The Biography of a City

by Colin Jones

Pub Date: April 25th, 2005
ISBN: 0-670-03393-6
Publisher: Viking

The history of Paris from “earliest times” until tomorrow.

Jones (History/Warwick Univ.; The Great Nation, 2003, etc.) opens with Julius Caesar and winds through antiquity toward the Middle Ages, giving us town-gown conflict in a Left Bank tavern at the opening of the 13th century to underscore the venerable roots of Parisian students’ obstreperousness. Passing through the Reformation, which shook 16th-century Paris, the narrative finally arrives at more familiar history: divine-right monarchs, Enlightenment, Revolution. Familiar, yes, but Jones provides all sorts of interesting tidbits. Louis XV felt ill-at-ease in the great city; he believed Parisians called him Louis the Well-Hated. During the Enlightenment, Parisians spent about three million livres a year on coffee—even more than they spent on cheese. A sobering look at the 20th century leads to the city’s present-day problems: industrial development, architectural conservation and the relationship between urban center and its suburbs, to name a few. But Paris, the author maintains, is unlikely to be defeated. Jones organizes his history chronologically, but gray-shaded “Feature Boxes” break the chronology to “operate like close-ups, fast-forward anticipations or rewind-retrospections.” For example, the first restaurants appeared on the Parisian scene in the late-18th century. Since they continue to shape Parisian culture, the chapter on the 1780s includes a Feature Box summarizing the history of dining out from then until now. It’s an understandable attempt to circumvent some of the problems with writing such sweeping history, but the boxes seem too gimmicky and are mostly a distraction rather than an embellishment.
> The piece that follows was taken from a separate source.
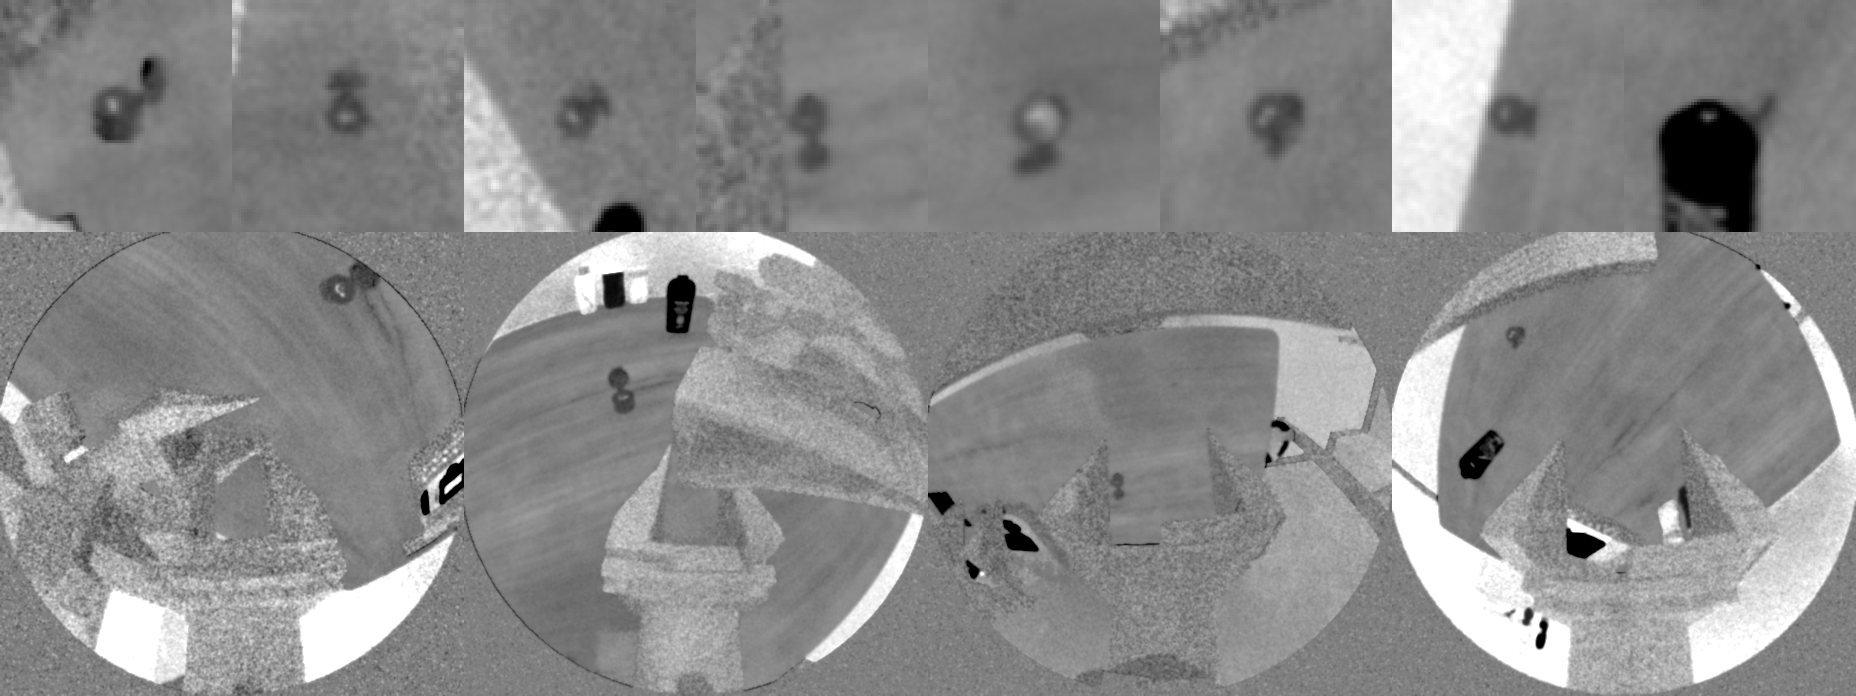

Meanwhile, the prose is altogether too self-consciously whimsical: apologizing for any of the book’s flaws, Jones demurs that he hopes nonetheless it “will contain enough of interest to manage a Michelin Guide recommendation: vaut le détour.” Finally, it seems odd that so long an overview has so little to say about Parisian women; at the very least, their key role in the French Revolution deserves mention.

Imperfect but, still, entertaining and informative.